Grand Theft Auto 3 is a benchmark game in perhaps all our lives. From the moment Claude and 8-Ball break out of the prison van, get into their car, and ‘Stripe Summer’ blares on Head Radio, what transpires in the next 30 or so odd hours is burned into the memory of almost everyone who was lucky enough to own a PS2 at that time.
In fact, Grand Theft Auto 3 was the game that single handidly justified the purchase of a PS2. The dopamine hits it consistently gave the player with its sheer (And almost instant) euphoric feeling of freedom, is one of the seminal moments in gaming history for a reason. Everyone heard ecstatic water-cooler talk, at school or in workplaces of its ‘anything goes’ approach, and jaws dropped across the world when people popped the disc on their home system and found it not to be hearsay. It was all true.
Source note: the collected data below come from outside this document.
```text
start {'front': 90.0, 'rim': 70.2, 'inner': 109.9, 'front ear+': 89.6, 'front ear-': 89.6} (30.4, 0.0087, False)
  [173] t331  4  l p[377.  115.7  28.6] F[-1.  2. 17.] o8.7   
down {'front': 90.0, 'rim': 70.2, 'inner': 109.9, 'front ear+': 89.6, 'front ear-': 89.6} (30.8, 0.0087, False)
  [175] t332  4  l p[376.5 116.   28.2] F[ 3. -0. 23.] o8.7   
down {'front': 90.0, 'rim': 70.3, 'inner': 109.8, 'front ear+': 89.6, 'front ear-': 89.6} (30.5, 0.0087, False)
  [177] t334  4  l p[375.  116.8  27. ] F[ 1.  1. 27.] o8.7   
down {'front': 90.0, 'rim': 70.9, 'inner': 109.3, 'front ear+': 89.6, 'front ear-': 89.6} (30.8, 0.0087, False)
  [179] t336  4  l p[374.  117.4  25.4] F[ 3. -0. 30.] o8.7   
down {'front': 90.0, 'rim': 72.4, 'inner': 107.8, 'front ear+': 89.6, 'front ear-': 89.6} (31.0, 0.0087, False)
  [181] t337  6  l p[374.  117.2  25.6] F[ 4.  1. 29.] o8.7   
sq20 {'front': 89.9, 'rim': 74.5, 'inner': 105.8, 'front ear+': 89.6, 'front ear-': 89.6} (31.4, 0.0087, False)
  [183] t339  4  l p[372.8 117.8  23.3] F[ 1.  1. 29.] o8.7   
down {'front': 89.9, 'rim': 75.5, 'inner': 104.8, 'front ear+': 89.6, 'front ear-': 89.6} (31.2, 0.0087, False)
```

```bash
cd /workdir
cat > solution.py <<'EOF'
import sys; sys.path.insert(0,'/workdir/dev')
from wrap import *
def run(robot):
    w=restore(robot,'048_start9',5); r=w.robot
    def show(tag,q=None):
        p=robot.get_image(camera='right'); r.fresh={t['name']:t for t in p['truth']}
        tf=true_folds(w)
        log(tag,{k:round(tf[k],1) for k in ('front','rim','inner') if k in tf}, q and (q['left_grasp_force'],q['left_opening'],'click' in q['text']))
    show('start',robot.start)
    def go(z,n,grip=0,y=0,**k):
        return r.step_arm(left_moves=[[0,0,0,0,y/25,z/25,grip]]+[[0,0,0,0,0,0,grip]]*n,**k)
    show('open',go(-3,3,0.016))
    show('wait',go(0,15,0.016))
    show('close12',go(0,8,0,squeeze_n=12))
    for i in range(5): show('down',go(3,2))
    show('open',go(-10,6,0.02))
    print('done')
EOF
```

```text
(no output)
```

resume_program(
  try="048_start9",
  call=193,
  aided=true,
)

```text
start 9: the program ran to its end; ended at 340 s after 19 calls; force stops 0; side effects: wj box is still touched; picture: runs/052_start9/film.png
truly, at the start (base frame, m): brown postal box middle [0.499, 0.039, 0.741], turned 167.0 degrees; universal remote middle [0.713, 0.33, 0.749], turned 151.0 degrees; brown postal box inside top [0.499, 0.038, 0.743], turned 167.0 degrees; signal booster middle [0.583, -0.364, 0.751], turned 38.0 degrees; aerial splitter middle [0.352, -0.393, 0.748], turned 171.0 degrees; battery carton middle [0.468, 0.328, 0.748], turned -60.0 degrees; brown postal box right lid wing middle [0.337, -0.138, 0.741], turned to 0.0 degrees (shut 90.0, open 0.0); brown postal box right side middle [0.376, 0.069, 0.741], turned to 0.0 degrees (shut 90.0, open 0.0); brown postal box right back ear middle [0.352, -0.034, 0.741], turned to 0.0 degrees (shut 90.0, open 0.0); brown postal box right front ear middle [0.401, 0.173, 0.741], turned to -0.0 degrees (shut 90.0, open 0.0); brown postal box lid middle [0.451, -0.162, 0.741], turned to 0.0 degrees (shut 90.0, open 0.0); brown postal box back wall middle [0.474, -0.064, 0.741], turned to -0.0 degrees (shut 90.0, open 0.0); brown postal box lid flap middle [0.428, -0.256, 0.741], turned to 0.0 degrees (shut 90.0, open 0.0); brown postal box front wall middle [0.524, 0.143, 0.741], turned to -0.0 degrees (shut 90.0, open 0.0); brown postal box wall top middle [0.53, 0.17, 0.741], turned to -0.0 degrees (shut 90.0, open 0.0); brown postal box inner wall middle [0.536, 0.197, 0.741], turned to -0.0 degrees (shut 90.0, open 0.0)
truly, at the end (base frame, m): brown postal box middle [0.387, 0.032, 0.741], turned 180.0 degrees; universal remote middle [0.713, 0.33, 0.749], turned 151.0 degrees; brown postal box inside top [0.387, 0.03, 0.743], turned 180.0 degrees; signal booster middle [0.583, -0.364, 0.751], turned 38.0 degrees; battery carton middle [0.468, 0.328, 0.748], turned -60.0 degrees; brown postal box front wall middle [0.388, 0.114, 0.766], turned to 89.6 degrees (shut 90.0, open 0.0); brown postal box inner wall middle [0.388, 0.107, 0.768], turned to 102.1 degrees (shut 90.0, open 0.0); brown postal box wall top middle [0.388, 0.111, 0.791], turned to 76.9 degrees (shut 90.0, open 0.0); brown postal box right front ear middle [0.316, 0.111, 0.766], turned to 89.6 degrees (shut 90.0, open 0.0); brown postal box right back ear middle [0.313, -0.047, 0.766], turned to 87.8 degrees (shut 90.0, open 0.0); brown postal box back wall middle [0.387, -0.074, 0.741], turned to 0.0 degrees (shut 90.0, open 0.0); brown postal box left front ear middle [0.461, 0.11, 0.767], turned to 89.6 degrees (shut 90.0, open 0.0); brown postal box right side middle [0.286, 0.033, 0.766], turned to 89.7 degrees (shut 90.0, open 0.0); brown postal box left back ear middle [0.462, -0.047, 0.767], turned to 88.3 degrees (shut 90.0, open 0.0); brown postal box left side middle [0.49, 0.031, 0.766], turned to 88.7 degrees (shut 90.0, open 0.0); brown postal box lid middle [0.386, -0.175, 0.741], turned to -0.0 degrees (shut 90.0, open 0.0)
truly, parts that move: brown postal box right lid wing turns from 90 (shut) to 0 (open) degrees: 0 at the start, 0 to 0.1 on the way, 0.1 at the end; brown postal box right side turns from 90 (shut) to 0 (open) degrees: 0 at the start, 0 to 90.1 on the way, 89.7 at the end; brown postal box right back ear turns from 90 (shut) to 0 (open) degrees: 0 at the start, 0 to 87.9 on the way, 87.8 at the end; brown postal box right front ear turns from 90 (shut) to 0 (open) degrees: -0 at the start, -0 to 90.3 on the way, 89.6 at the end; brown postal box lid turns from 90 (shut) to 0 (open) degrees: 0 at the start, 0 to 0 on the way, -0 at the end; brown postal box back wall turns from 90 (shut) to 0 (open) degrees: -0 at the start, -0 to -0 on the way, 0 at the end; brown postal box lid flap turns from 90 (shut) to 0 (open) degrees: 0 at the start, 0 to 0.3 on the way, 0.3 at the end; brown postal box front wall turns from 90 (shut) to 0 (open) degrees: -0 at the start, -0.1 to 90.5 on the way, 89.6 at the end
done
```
Now to be fair, there had been open world games before it, but there was never one that made the world such an integral part of the experience. Liberty City in GTA 3 felt like an immersive simulation, except on a much larger scale than ever before. With different systems interacting with each other and giving the sense of traversing around a living, breathing environment. It was mind-blowing when you first stepped inside a taxi, and realised that there was actually an in-built version of Crazy Taxi you could play. The stuff that SEGA charged players full price for, was a mini-game in Grand Theft Auto 3.
People talk about losing yourself and ‘messing around’ in Grand Theft Auto 3 to this day because truth be told, it was the only way to play it. Whilst it had a fantastic story-line campaign, plenty of creative missions and oddball characters , most players remember moments when they first completed their first stunt jump whilst listening to a particular track, when they finally completed a tough mission by losing the cops via the many shortcuts/ Pay N’ Sprays they memorized, when the cops first came to take them out , or if you’re like me, just travelling from one end of the map to other on foot. (Something that genuinely felt like exploration, instead of a chore)
One of the most ecstatic discoveries came for most players (including myself) at a point in the final third of the game, where once you wander deep into the isolated airfield, and discover a mysterious red plane called ‘Dodo’ that to your utter aghast-ment, you realized you can actually bloody fly. Not only could you fly planes in Grand Theft Auto 3, you could fly them to an obscure area of the map where some unfinished game-world was dumped (aka ‘Ghost Town’). That the game was intent on keeping this an ultra-obscure secret that 99.999% of people will never discover, is a testament to the ultra-focused purist vision that went into it’s creation. Rockstar wanted it to be an experience that people will tell their kids about, and it was most certainly that (whether the kids will be allowed to play it, was another matter).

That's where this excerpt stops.